Konya eren, evliya veli sayısı tam tespit edilmemekle birlikte pek çok evliya bu şehrin topraklarında metfun bulunmaktadır. Bunlardan kimisinin tarihi bilgileri unutulup gitmiş, kimisinin türbeleri bile yıkılıp yok olmuştur. Bu ulu kimseler sayesinde Konya, erenler diyarı olarak anılmaktadır. Halk kültüründe sözlü gelenekte bu velilere ait efsaneler anlatılmakta, inanç ve uygulamalar halk arasında yaşamaya devam etmektedir. Aşçı Baba Türbesi, Konya’nın Sarayönü ilçesinin Yukarı Mahalle olarak

bilinen günümüzde defne kapalı olan adını da muhtemelen içindeki bu ulu kimsenin türbesinin bulunması dolayısı ile verildiği anlaşılan Türbe Mezarlığı’nda bulunmaktadır.
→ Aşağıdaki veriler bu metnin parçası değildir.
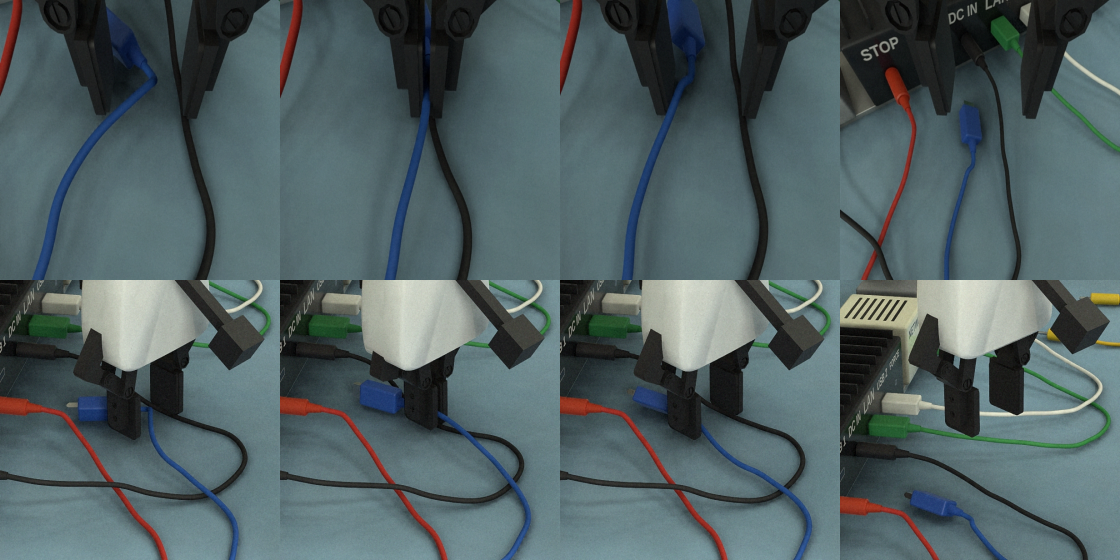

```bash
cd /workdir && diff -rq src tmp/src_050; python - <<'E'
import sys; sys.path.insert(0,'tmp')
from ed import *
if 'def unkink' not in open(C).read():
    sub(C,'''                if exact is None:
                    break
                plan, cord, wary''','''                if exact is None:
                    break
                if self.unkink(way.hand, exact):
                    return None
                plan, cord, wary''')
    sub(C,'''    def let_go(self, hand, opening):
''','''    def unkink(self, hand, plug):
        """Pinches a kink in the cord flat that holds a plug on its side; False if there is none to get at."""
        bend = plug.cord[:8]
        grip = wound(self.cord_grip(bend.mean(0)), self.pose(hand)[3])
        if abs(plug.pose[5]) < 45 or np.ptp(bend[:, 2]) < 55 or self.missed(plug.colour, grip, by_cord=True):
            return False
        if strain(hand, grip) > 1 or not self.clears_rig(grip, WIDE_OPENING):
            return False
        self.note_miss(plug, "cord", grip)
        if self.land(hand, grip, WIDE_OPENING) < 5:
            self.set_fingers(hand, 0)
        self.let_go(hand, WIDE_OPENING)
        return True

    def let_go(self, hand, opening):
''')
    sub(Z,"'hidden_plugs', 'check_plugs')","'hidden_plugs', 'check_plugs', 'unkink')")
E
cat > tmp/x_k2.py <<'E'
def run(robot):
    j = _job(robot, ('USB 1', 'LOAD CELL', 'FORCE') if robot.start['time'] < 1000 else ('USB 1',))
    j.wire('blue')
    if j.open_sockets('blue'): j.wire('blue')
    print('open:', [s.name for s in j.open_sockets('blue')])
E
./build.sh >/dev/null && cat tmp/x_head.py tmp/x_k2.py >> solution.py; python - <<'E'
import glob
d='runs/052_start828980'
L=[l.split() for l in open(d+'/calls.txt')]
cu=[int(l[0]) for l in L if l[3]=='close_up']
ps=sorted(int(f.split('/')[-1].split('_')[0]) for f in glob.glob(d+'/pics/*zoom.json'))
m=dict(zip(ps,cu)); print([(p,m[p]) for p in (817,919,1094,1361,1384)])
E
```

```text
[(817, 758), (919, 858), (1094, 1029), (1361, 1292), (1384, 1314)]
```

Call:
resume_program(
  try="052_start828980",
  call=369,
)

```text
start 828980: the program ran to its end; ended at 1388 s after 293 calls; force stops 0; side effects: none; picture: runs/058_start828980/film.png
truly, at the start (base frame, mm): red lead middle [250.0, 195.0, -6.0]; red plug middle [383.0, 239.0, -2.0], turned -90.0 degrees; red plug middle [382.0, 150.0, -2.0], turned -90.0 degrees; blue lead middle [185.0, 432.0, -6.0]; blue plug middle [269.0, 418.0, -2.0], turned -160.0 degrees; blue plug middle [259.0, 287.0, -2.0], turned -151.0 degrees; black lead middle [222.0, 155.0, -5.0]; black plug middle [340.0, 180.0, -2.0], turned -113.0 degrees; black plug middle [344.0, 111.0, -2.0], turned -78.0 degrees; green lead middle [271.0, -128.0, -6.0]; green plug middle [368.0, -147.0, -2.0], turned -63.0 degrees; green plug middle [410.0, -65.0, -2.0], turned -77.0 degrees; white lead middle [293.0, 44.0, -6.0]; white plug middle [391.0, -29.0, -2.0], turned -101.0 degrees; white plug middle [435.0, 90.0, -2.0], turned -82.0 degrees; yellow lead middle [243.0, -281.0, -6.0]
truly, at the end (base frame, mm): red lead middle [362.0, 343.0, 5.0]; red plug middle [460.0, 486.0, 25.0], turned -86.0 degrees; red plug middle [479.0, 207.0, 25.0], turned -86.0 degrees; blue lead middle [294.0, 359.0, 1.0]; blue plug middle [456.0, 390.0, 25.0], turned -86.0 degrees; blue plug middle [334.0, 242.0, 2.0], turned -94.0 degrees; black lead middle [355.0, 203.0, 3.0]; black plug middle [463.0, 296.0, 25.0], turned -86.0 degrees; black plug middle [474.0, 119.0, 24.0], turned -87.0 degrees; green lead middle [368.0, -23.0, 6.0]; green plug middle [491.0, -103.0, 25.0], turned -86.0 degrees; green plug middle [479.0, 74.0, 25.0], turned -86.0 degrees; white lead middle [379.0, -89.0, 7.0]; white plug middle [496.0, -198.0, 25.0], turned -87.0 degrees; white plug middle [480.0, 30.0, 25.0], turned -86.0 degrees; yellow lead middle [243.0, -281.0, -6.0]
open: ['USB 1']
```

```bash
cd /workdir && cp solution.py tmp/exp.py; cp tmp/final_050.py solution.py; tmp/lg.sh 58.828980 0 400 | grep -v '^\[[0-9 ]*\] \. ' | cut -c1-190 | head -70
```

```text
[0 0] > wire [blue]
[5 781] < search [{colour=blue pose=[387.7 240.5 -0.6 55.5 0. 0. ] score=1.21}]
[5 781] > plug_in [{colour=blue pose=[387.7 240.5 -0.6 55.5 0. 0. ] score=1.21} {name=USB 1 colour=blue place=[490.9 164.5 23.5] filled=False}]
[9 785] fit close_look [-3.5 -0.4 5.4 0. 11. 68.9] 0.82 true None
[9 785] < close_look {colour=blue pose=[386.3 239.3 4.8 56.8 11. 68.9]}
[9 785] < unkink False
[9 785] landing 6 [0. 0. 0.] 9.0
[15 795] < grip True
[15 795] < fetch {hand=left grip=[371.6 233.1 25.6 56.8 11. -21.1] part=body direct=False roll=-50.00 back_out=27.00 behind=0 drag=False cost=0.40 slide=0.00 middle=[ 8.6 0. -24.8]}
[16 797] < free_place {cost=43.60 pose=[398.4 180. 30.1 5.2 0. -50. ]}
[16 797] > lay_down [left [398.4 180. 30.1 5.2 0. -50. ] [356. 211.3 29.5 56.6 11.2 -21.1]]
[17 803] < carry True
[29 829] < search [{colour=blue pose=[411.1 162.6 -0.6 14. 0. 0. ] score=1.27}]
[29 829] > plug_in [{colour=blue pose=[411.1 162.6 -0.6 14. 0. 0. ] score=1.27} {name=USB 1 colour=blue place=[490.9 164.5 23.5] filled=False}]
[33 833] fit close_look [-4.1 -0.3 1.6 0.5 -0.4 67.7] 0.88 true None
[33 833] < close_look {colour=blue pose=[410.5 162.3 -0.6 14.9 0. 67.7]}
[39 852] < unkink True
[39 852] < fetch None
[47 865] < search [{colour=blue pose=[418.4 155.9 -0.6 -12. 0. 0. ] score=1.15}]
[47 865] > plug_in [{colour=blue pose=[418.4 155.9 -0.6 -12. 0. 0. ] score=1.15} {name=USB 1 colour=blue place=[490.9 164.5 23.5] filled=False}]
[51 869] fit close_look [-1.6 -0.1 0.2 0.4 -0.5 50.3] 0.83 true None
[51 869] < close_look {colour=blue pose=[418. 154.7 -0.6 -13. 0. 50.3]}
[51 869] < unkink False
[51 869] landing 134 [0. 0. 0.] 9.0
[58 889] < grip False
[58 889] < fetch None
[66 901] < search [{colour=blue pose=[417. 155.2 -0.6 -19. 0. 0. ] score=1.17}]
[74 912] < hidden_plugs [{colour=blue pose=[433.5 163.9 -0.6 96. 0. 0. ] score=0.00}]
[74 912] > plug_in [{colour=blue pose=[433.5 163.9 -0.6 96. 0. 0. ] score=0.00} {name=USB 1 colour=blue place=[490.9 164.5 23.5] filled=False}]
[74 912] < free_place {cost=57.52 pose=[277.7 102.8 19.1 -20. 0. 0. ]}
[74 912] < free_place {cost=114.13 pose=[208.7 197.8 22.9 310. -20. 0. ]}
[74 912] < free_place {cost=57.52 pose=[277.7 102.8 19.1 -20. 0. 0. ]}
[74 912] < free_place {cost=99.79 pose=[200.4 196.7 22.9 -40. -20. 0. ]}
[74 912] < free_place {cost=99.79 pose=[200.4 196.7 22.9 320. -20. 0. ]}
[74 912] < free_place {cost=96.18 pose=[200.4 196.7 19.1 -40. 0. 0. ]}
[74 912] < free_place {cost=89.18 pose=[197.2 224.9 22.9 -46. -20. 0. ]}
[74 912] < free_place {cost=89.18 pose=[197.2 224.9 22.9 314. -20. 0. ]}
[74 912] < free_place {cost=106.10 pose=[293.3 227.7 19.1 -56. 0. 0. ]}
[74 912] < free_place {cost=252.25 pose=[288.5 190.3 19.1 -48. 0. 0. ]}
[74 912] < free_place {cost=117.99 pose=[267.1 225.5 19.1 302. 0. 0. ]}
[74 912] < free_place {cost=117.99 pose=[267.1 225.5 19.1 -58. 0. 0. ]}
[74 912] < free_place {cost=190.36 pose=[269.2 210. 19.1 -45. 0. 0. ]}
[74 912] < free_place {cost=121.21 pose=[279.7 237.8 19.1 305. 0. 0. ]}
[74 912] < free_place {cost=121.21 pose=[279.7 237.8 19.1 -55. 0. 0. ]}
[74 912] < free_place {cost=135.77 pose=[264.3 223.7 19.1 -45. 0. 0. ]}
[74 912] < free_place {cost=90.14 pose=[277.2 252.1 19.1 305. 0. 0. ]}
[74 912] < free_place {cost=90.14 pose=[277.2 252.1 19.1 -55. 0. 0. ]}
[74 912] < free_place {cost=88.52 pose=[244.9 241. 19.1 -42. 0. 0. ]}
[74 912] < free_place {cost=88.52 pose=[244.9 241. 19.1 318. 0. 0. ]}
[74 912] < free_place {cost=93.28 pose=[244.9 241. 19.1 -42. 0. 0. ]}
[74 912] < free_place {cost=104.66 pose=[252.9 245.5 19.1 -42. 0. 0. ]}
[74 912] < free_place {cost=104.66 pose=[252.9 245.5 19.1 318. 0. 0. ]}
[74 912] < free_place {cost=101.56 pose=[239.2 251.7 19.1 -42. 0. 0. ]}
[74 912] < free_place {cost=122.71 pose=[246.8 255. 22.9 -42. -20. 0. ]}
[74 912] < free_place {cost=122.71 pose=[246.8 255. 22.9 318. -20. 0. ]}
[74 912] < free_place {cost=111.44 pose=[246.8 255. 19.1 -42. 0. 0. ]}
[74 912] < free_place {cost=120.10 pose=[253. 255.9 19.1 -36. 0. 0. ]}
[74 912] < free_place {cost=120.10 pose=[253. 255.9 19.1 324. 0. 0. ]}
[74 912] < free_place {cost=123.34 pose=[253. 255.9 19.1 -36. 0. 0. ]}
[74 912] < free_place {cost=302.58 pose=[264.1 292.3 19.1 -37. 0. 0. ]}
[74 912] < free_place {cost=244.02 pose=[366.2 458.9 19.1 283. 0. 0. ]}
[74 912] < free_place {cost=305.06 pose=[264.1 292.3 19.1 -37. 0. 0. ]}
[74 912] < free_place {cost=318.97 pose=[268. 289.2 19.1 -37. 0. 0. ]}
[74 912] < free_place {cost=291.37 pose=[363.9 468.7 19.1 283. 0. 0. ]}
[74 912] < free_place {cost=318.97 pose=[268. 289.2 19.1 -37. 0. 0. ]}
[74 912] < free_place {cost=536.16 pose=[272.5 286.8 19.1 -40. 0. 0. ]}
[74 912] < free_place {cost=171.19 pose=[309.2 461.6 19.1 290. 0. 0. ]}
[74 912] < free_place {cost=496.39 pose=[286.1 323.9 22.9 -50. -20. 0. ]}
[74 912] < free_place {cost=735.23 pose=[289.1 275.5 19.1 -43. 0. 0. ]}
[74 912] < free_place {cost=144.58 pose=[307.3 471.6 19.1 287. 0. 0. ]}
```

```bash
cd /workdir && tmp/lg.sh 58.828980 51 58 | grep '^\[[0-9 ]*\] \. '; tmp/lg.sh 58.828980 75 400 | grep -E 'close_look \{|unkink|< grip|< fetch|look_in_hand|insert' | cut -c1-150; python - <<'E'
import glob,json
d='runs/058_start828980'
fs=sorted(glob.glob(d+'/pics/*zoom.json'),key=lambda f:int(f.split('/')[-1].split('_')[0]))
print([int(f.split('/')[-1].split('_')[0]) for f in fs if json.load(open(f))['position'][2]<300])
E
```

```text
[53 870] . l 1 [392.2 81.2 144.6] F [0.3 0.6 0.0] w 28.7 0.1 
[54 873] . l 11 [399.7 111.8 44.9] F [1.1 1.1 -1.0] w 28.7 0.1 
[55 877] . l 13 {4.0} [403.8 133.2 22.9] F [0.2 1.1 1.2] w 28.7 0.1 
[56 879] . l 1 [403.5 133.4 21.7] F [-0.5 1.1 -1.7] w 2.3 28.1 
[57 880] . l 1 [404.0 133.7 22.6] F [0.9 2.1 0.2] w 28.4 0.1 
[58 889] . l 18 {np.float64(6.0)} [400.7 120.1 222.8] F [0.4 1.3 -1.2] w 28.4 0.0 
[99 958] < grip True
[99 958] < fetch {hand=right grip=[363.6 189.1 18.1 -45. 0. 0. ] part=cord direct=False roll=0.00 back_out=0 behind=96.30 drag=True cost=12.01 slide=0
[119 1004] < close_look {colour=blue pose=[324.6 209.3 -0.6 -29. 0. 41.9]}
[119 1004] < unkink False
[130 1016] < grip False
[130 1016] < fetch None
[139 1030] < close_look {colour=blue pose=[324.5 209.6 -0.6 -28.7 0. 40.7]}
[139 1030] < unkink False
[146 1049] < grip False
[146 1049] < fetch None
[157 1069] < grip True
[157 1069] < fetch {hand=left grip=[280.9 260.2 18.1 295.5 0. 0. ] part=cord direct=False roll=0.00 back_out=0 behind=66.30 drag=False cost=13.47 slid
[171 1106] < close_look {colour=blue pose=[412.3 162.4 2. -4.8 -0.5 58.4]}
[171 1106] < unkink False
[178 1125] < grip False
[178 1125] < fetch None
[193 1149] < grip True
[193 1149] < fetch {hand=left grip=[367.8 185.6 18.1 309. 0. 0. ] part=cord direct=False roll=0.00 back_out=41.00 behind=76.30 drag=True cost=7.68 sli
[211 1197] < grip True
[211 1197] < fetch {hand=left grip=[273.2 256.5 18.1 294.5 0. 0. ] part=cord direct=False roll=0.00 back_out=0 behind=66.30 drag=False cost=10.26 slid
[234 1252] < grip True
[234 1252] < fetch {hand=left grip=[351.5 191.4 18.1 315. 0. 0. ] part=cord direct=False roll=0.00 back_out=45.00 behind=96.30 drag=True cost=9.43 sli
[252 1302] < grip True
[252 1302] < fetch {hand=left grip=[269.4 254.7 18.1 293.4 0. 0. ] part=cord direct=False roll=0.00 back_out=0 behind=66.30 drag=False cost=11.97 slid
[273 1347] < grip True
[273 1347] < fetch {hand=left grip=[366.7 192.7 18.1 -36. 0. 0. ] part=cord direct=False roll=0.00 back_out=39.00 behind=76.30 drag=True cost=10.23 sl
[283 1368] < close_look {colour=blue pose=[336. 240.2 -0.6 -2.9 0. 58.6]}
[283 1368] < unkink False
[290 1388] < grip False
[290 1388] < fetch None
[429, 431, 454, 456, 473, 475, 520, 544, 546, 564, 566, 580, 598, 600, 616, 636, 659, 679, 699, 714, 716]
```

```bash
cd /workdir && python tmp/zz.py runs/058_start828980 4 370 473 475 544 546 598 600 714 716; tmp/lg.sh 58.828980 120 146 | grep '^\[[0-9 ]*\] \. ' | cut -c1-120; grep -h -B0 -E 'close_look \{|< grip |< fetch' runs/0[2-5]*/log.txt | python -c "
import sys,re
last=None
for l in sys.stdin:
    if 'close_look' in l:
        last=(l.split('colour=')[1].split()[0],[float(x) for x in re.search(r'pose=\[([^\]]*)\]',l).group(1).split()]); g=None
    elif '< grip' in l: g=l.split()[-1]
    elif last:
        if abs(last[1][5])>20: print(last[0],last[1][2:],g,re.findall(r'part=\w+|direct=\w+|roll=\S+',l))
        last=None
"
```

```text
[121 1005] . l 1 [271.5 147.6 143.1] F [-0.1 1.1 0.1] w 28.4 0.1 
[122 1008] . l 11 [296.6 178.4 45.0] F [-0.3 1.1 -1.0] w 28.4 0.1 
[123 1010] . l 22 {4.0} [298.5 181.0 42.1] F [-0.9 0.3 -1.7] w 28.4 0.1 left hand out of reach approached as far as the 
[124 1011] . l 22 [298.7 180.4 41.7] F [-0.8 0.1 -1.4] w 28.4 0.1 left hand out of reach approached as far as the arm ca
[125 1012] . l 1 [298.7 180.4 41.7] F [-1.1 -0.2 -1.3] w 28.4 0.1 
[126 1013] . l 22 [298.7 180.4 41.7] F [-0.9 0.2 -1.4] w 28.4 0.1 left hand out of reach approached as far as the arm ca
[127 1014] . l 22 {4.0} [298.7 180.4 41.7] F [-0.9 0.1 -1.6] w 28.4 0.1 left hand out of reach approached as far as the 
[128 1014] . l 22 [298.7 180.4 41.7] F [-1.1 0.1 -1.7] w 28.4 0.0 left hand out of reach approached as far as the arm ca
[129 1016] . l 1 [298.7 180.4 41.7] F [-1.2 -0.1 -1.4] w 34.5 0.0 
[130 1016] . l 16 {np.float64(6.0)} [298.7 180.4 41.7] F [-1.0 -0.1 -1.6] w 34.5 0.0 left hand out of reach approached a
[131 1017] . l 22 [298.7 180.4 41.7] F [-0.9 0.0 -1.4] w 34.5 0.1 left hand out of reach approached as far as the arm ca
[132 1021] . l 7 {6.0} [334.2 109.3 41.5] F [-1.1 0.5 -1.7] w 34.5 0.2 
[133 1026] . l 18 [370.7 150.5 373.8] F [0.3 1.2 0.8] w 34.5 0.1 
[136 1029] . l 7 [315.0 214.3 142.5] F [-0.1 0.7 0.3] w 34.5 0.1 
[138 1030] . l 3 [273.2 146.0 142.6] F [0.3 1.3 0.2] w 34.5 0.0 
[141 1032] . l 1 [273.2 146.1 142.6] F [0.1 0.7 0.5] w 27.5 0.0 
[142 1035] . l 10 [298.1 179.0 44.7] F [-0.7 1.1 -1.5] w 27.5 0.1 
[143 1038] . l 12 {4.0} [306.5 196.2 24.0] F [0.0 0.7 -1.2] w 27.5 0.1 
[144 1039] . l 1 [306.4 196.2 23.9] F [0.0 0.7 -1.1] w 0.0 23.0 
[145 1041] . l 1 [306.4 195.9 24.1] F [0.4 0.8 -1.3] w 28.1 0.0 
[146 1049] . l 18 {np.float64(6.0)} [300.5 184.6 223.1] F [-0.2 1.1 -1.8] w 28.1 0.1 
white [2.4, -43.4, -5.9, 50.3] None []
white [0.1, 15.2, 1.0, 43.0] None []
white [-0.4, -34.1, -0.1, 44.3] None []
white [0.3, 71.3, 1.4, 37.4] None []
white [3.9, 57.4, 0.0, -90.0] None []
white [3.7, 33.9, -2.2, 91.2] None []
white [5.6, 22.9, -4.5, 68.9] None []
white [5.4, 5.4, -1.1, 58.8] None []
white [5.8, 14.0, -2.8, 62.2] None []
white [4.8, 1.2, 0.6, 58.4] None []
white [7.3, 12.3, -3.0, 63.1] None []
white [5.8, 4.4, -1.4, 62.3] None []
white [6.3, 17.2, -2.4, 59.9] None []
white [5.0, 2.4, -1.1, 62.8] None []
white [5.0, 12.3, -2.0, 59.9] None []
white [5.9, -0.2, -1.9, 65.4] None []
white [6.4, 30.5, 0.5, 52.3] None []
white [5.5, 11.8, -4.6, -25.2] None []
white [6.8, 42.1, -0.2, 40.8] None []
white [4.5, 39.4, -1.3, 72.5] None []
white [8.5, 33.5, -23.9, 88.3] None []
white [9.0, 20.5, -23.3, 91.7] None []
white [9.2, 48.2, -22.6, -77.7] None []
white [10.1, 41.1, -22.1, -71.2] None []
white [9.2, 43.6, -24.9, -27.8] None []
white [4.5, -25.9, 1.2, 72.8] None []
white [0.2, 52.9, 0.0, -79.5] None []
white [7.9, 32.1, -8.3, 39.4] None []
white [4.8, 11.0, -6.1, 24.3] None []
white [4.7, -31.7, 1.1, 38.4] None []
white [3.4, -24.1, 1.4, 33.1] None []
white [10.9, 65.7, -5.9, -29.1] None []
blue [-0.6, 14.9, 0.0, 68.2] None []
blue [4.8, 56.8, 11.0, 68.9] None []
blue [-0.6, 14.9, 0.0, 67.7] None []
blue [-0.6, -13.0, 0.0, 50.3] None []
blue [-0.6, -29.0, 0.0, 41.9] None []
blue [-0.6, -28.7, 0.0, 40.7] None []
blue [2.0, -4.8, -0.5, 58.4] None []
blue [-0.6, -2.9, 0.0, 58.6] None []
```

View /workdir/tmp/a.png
Bu mezarlık Sarayönü’nün tarihi camii olan 1200 yılında yaptırılan Pîr Hüseyin Camii’nin yaklaşık 500 metre kuzeyindedir. Türbe hem batısından hem de güneyinden yolla sınırını da çizen mezarlığın güney-batı köşesinde yer almaktadır. Yaygın türbe anlayışından biraz farklı olan bu türbe dikdörtgen şeklinde betonarme yapılı tavanı dam şeklinde bir yapıdır. Türbenin içinde iki tane sanduka vardır. Bunlardan biri Aşçı Baba’ya ait; fakat diğerinin ise kimin olduğu konusunda ne bir bilgi ne de bir rivayet vardır. Aşçı Baba’nın da diğer sandukadan çok fazla farkı yoktur. Elimizde ona ait tek yazılı kaynak türbe duvarında bulunan aşırı derecede tahrif olmuş okunamayan kitabesidir. Bu türbede yatan kimsenin tarihi şahsiyeti hakkında kesin bir bilgi yoktur. Bunun yanında ise halk arasında XIII. yüzyılda yaşadığına inanılan Aşçı Baba’nın Hz. Mevlanâ’nın aşçısı olduğu anlatılmaktadır.

Türk kültüründe birçok velinin bilinilirliği defnedildiği toprakların sınırlarını çok aşmıştır. (Yunus Emre, Sarı Saltuk, Şeyh Şucaeddin vb.) bu evliyaların farklı yerlerde türbeleri, makamları ve mezarları inşa edilmiştir. Tarihi hayatı ile birlikte efsanevî şahsiyeti de her yeri dolaşmaktadır. Günümüzdeki şöhreti noktasında Aşçı Baba, neredeyse Sarayönü ilçesi ile sınırlı kalmış bir ziyaret yeridir. Buraya nadir de olsa ilçe dışından gelen ziyaretçiler bulunmaktadır. Kaynak şahıslardan edindiğimiz bilgilere göre türbenin çevresi eskiden daha şenlikliymiş, ziyaretçileri daha fazlaymış, çocuklar ramazan ayında teraviden sonra türbe meydanında oyunlar oynar ellerinde mum ile türbe etrafında oyun olsun diye dönerlermiş. İnsanlar eskiden hasta çocuklarını ve hayvanlarını tedavi amaçlı bu türbeye getirir üç veya yedi defa türbenin etrafında döndürürlermiş. Bugün türbede sadece bayram, arife, belirli mübarek günler gibi zamanlarda bu türbeye gelinir ve buradaki evliyanın ruhuna Fatiha bağışlanmaktadır.